La lista unica nasce dalla mancanza di alternative
Gentile Direttore,
penso che la lista unica non sia, di per sé, una garanzia di processo democratico. Può esserlo solo se nasce da una partecipazione ampia, consapevole e motivata. Quando invece è il risultato della difficoltà – o dell’impossibilità – di trovare colleghi disposti a candidarsi, allora diventa un segnale di allontanamento, non di coesione.
Io (ma non mi risulta essere l’unica) ho faticato a trovare quindici colleghi disponibili ad impegnarsi. Non per mancanza di competenze o di idee, ma per una rinuncia diffusa, accompagnata da una domanda ricorrente: “Ma chi te lo fa fare?”
Questa non è indifferenza episodica, è disaffezione strutturale. È rinuncia!
Sostenere che la lista unica sia automaticamente espressione di maturità democratica significa ignorare il contesto in cui nasce. Significa anche continuare a raccontare una professione che “va tutto bene” negando la realtà. Una narrazione rassicurante, ma sempre più distante dalla realtà quotidiana di molti iscritti.

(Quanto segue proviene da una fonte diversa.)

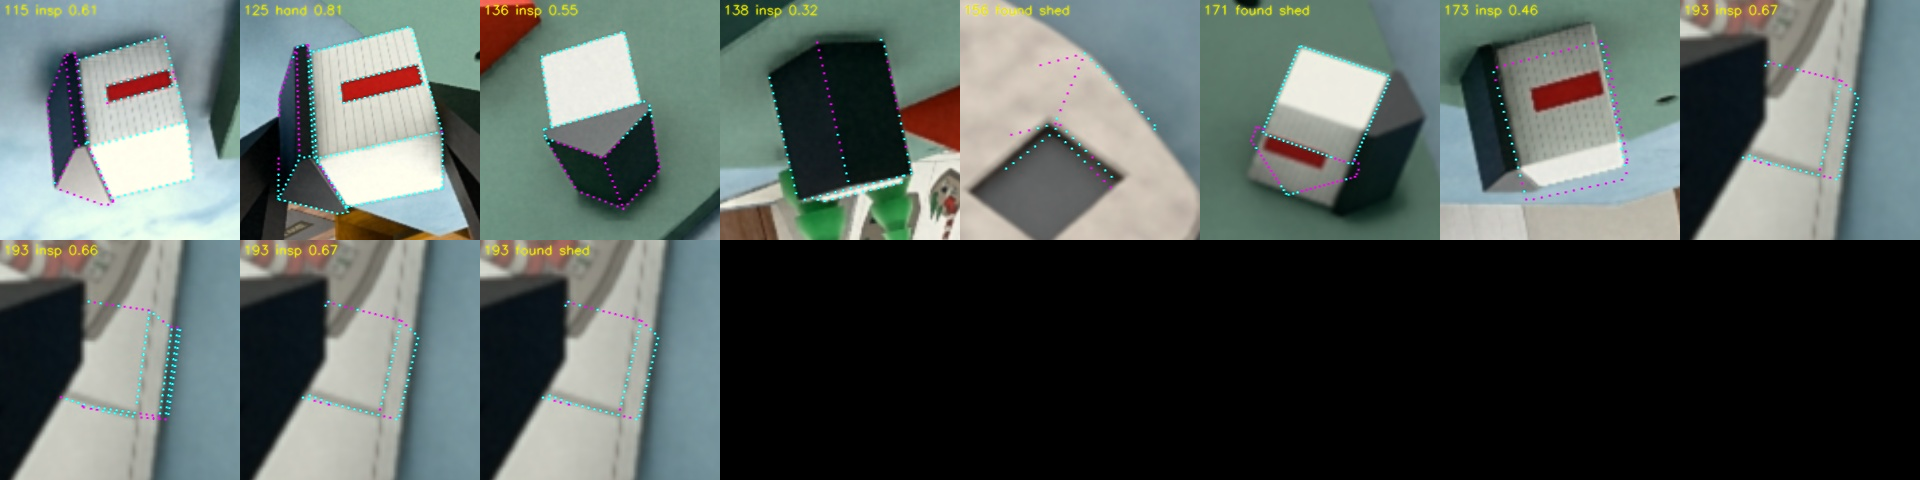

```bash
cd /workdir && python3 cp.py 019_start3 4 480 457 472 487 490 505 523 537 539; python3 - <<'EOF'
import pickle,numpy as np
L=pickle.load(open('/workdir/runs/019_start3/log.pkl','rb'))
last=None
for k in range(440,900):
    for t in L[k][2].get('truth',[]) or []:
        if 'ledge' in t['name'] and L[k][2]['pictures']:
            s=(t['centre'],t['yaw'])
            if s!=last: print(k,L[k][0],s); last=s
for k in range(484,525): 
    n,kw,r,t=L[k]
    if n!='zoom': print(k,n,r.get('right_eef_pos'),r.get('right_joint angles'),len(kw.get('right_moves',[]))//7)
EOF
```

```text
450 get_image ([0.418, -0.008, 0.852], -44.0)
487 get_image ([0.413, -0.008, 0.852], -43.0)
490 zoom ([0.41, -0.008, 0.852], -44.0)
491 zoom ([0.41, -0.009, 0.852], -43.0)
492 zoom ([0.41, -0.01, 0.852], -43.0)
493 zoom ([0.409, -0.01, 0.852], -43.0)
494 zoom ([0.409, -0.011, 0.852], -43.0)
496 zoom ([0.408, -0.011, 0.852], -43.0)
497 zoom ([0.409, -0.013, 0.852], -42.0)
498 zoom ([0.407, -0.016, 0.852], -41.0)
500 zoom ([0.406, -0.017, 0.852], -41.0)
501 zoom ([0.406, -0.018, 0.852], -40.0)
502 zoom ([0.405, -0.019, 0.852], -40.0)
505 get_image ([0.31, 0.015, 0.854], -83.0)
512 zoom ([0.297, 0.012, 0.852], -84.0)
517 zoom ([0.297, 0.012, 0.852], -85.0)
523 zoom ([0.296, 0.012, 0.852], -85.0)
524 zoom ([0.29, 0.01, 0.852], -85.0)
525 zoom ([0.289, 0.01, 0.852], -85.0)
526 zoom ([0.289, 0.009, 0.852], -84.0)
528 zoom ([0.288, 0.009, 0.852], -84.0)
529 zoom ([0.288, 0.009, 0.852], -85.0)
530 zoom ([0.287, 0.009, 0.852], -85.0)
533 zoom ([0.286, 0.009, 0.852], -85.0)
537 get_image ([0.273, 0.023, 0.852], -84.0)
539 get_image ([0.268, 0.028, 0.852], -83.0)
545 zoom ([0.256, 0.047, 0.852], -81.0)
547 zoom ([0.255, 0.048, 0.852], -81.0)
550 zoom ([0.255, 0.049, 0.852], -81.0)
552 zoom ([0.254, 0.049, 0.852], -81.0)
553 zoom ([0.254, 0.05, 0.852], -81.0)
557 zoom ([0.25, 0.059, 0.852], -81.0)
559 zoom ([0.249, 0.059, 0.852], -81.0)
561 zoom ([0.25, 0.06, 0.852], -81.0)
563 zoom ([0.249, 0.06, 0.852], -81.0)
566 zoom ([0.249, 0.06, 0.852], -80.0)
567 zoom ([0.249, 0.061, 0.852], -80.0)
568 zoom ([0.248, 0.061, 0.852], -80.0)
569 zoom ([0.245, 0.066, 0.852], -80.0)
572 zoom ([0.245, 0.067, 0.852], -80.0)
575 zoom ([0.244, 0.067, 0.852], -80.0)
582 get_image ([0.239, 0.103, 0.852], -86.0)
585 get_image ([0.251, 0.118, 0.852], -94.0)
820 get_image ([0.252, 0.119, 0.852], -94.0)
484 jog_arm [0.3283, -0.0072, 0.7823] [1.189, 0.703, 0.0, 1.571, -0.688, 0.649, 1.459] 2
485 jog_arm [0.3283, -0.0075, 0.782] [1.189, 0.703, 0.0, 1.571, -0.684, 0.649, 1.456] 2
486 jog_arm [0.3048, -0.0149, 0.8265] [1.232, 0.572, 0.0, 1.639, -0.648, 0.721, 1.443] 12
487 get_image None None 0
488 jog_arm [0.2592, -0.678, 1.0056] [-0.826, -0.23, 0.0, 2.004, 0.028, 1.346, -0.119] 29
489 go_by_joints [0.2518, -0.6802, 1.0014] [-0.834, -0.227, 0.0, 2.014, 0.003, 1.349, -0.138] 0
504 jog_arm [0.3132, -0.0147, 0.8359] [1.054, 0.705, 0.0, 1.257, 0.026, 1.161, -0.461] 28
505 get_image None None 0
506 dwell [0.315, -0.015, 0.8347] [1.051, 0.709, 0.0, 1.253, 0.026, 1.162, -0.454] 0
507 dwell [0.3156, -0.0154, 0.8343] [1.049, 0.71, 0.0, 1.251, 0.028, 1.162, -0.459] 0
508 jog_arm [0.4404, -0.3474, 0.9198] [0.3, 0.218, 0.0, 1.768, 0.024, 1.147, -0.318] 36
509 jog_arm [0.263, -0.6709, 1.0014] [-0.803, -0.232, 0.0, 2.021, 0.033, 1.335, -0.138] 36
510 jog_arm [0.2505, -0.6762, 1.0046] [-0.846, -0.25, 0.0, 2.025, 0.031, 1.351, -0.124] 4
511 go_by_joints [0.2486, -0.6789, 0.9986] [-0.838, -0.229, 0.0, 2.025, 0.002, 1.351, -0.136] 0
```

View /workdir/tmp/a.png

La lista unica non nasce da scelte condivise, ma dalla mancanza di alternative. E l’assenza di alternative non è democrazia, è disaffezione. Quando le istituzioni non vengono percepite come luoghi in cui vale la pena impegnarsi, il risultato non è il consenso, ma il silenzio. E il silenzio diffuso non è rassicurante.
Difendere lo status quo in nome di una presunta stabilità rischia solo di cristallizzare il distacco, rimandando una riflessione che invece sarebbe urgente: perché sempre meno colleghi sentono l’Ordine come qualcosa che li rappresenta davvero?
La domanda, allora, non è se la lista unica sia formalmente legittima.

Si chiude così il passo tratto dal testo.